Cultural Services – These include the non-material benefits people gain from ecosystems, such as recreational opportunities, aesthetic enjoyment, and spiritual value.

Supporting Services – These services support the processes necessary for the production of other ecosystem services, such as nutrient cycling or soil formation.

Incorporating ecosystem services: the framework

To approach the prospect of incorporating ecosystem services, the DFSI philosophy sets out a framework that should be followed when planning and executing a project.

The ecosystem services framework, at its core, bridges ecosystems to the socio-cultural context of human wellbeing and addresses the relationships between the two. Equally, the framework helps to analyse the impacts humans have on ecosystems and the feedback effects these changes have for the ecosystem benefits to humans.

A hands-on method, generally used as the starting point for the integrated assessment and evaluation of project benefits and impacts was proposed in the IADC Terra et Aqua journal in 2015.

1.  Identify the different habitat types that are affected by the project;

2.  Identify all ecosystem services delivered by those habitat types and select the relevant ecosystem services for the specific project;

3. Describe each ecosystem service as well as the underlying processes driving its delivery; and finally

4. Calculate the impact on all relevant ecosystem services in a quantitative and monetary way as much as possible.

Boersma, A., K. Van der Biest and P. Meire. 2015. Ecosystem Services: Towards integrated maritime infrastructure project assessments

Given the diverse nature of different ecosystem services, and the subsequent challenges posed in making calculations, each service generally has its own parameter (hence unit) that is used to enable quantification of effects. For instance, carbon sequestration is expressed in tonnes per hectare per year, while wood production is calculated as a volume (m3) per hectare per year. For monetary evaluation, these numbers need to be converted into financial figures (e.g. euro per year) in order to enable an objective comparison of project scenarios or design alternatives.

Non-use value of nature

Most of the ecosystem services are goods and services that can be used directly by people. The non-use value, however, has to be included in the overall balance as well. Not only because it is the right thing to do to protect nature as an intrinsic value, but also because we generate welfare from the protection of nature. We feel good by saving or developing nature, for example because these nature values remain available for next generations.

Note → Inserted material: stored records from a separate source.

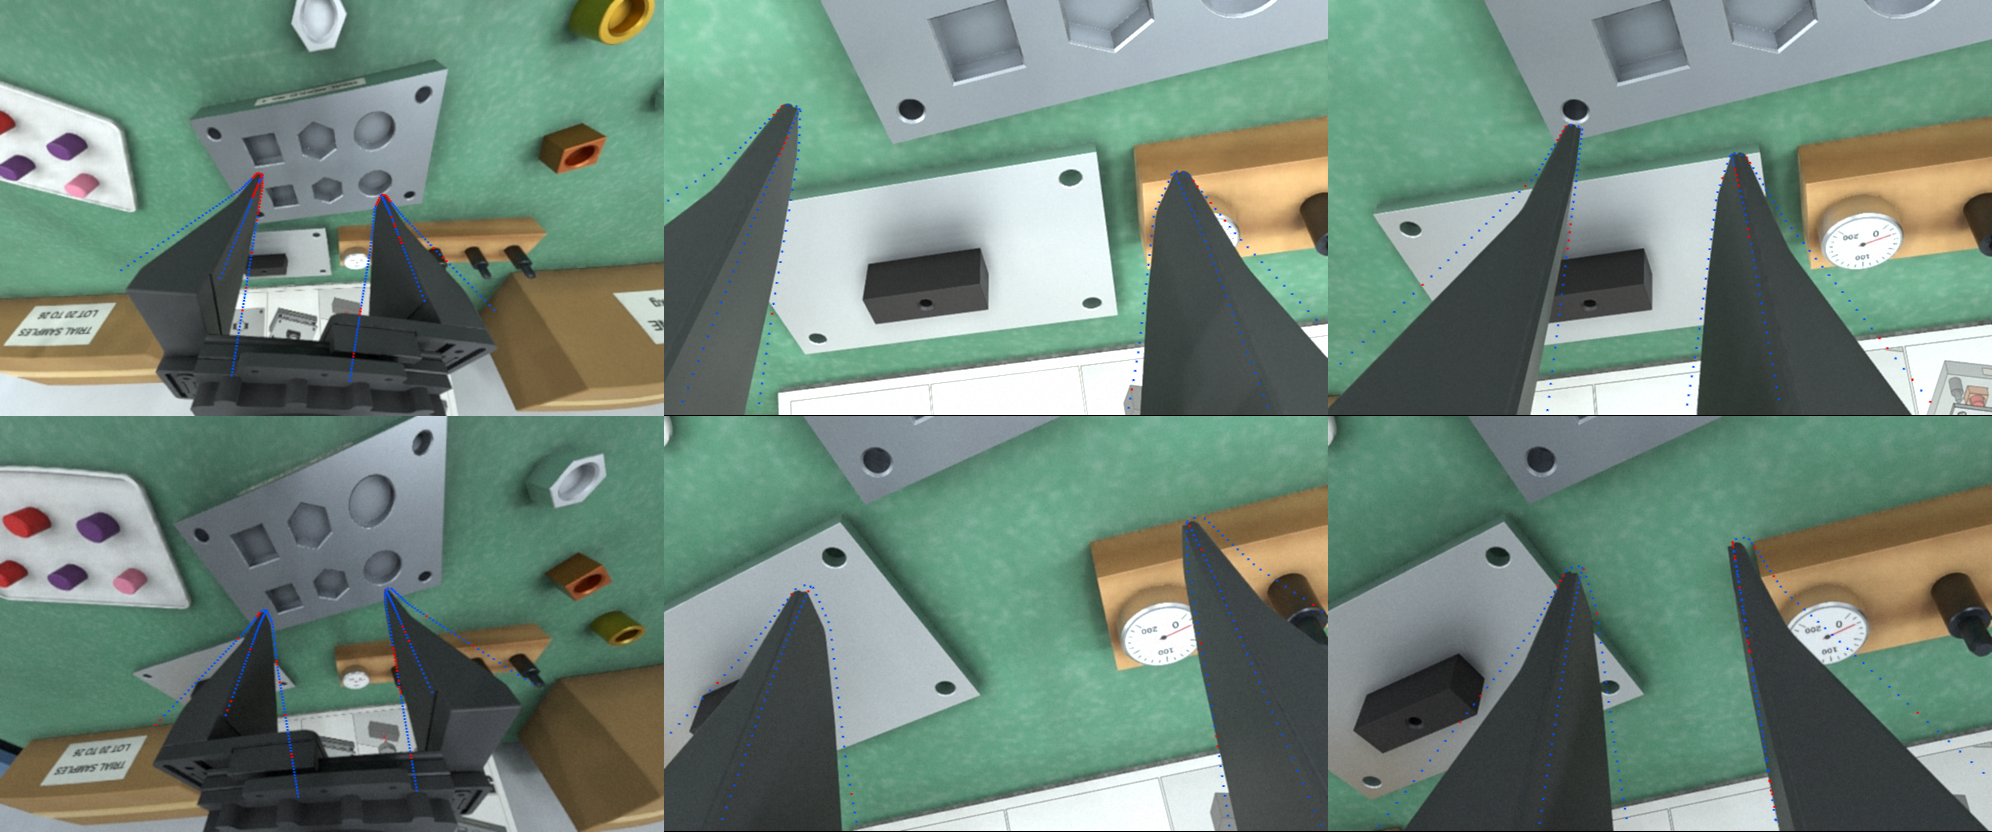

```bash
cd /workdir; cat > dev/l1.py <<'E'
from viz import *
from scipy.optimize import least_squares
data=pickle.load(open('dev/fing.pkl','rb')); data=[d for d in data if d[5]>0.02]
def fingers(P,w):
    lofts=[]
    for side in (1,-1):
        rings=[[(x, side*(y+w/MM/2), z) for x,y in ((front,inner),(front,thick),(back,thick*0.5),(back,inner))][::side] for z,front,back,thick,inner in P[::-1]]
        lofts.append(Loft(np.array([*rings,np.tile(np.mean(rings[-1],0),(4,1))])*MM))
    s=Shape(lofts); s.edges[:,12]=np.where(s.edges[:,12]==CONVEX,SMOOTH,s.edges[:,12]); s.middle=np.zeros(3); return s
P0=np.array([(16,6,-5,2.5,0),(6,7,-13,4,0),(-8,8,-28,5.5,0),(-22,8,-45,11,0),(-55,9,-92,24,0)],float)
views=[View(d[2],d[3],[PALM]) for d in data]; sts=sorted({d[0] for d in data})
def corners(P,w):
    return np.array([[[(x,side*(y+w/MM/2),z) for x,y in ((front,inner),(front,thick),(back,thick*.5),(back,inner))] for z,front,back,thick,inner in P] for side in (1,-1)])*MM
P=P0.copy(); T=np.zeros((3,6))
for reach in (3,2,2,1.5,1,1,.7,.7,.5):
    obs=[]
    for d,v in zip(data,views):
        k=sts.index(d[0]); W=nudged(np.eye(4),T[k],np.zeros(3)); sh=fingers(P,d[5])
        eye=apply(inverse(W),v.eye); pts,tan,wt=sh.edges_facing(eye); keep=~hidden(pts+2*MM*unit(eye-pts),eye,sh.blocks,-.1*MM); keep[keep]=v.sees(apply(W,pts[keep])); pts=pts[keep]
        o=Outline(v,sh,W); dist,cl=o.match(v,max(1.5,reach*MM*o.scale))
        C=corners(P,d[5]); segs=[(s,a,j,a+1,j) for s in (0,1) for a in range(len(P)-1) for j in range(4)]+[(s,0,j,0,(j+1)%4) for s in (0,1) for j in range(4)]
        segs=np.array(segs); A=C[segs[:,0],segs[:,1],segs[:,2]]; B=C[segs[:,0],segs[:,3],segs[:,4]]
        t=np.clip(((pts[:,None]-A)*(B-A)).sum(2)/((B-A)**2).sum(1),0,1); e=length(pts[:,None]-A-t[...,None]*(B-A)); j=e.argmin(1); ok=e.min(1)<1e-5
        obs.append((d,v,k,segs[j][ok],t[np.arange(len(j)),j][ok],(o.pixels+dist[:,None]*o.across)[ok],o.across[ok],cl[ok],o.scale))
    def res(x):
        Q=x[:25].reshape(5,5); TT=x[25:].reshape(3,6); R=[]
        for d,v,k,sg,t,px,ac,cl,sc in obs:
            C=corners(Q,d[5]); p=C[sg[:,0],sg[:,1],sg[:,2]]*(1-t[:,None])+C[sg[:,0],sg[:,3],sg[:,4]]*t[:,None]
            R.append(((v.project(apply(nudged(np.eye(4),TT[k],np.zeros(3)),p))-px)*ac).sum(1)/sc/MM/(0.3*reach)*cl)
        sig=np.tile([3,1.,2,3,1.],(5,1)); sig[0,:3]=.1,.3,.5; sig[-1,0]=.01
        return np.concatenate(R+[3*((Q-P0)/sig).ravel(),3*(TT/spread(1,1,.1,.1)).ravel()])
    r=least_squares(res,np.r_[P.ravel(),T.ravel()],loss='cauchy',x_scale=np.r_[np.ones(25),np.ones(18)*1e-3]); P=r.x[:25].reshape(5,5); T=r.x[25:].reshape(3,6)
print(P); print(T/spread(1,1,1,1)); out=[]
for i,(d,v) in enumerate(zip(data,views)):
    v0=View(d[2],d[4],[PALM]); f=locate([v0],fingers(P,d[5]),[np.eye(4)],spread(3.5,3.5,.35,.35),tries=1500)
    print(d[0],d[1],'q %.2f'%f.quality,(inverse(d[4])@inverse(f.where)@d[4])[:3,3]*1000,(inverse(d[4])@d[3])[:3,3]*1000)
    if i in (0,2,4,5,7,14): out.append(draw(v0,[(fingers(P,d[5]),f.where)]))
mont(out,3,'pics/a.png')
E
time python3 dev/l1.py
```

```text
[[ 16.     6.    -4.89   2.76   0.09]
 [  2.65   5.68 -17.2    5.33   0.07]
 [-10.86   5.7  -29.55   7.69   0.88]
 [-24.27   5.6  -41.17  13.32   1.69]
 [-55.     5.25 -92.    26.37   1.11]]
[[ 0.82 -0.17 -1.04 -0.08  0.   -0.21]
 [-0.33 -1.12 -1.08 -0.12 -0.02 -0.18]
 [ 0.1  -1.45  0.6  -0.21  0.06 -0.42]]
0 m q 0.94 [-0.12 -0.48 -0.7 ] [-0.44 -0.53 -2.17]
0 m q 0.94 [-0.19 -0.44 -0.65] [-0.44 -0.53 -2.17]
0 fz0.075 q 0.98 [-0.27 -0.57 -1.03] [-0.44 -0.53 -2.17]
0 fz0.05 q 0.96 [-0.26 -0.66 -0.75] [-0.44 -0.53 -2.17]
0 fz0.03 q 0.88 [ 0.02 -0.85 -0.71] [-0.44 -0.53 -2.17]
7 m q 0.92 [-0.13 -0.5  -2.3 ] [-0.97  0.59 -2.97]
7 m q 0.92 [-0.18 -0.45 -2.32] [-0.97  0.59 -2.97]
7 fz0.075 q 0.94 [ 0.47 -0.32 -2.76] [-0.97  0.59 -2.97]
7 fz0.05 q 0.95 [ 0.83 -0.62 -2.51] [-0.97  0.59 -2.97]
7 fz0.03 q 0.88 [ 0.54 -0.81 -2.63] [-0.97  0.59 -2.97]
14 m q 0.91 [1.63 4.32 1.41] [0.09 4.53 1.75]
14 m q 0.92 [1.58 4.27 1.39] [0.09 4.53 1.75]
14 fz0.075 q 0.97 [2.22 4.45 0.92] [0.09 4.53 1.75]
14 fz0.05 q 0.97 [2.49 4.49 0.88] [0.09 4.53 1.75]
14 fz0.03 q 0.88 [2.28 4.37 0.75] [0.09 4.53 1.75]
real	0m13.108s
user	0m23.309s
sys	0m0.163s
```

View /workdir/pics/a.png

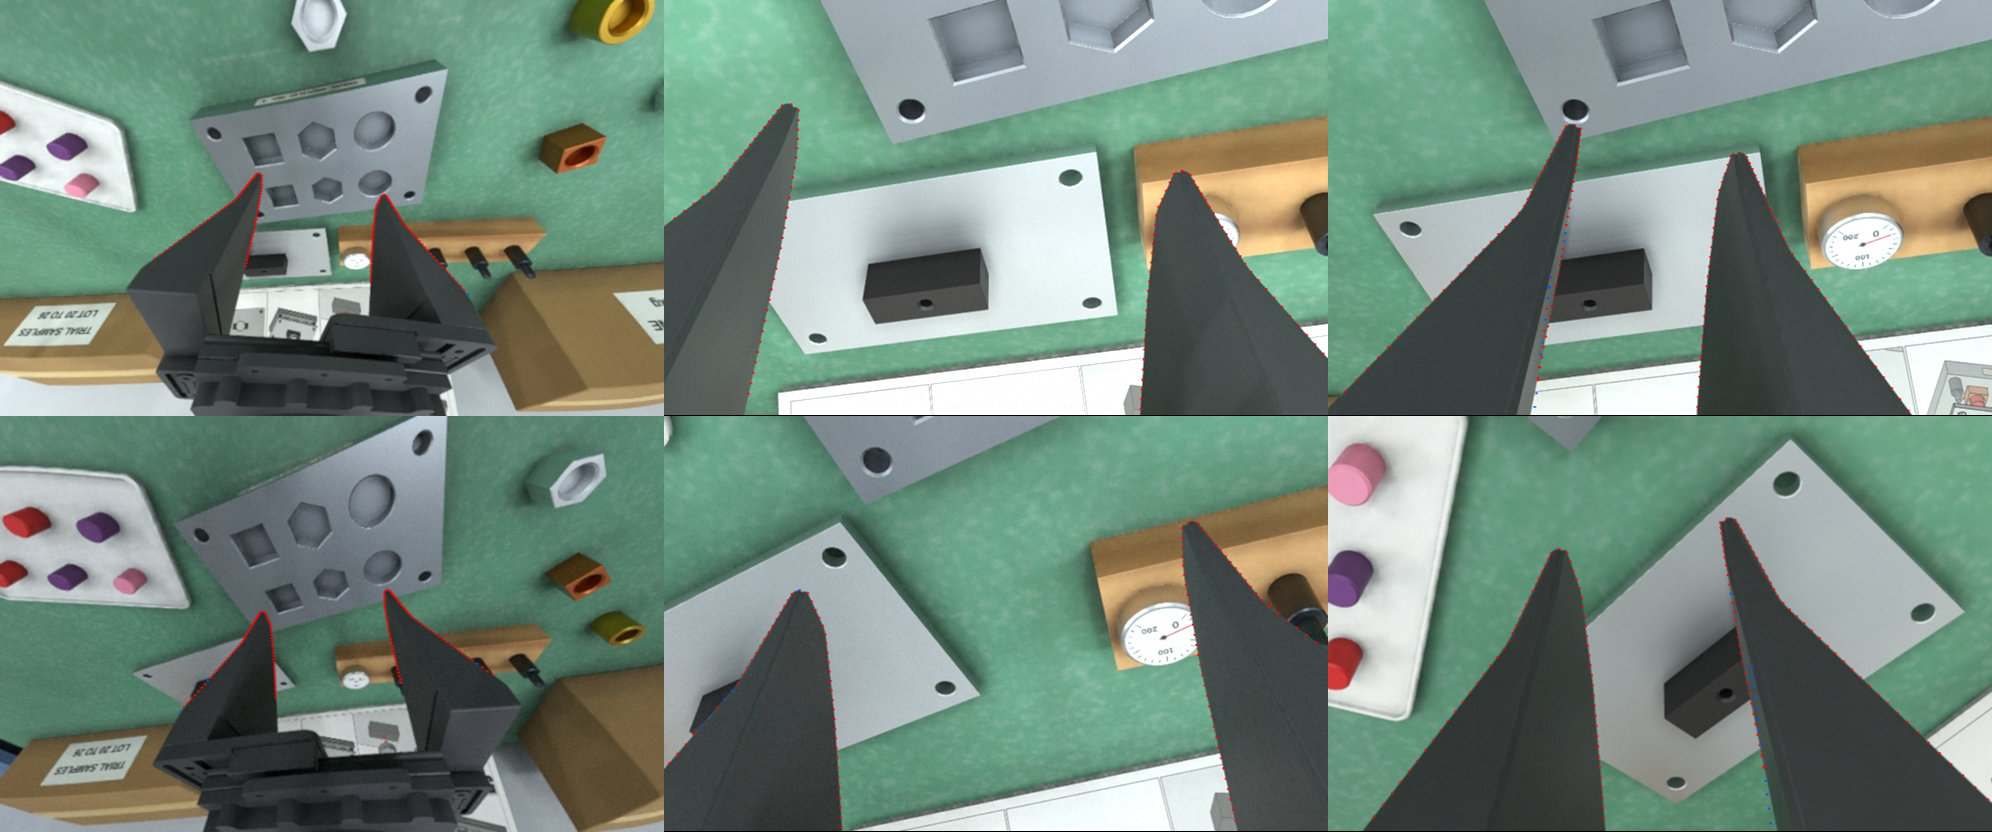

Precisely quantifying the non-use value of nature is, of course, impossible, so to get the best idea of that non-use value, the most productive thing to do is turn to public opinion. 

On example of this approach is the Contingent Valuation Method (CVM). In this method, carefully formulated survey queries are used to ask respondents how much they would be willing to pay for conservation of a natural, cultural or environmental element. This method is based on the ‘Willingness to Pay’ principle.

The principal benefit of including non-use values of nature in the evaluation assessment is that they become visible in the monetised overall cost-benefit analysis. In that way, they can play an important role in the acceptability of nature-based solutions for infrastructure projects.

In other cases, it is not appropriate to view the non-use value of nature through the lens of willingness to pay. For example, a dredging project may be proposed in an area that has intrinsic cultural value, meaning that the Public and Cultural Value Assessment method should be used. A dredging project may threaten a habitat that has cultural, historical, or symbolic value to local communities, so the non-use value should be assessed through public consultations or ethnographic studies that explore how these cultural and spiritual values are related to nature.

Ultimately, with the right long-term view, the involvement of stakeholders and appreciation of the eventual economic benefits derived from ecosystem services, sustainable dredging projects can become the norm.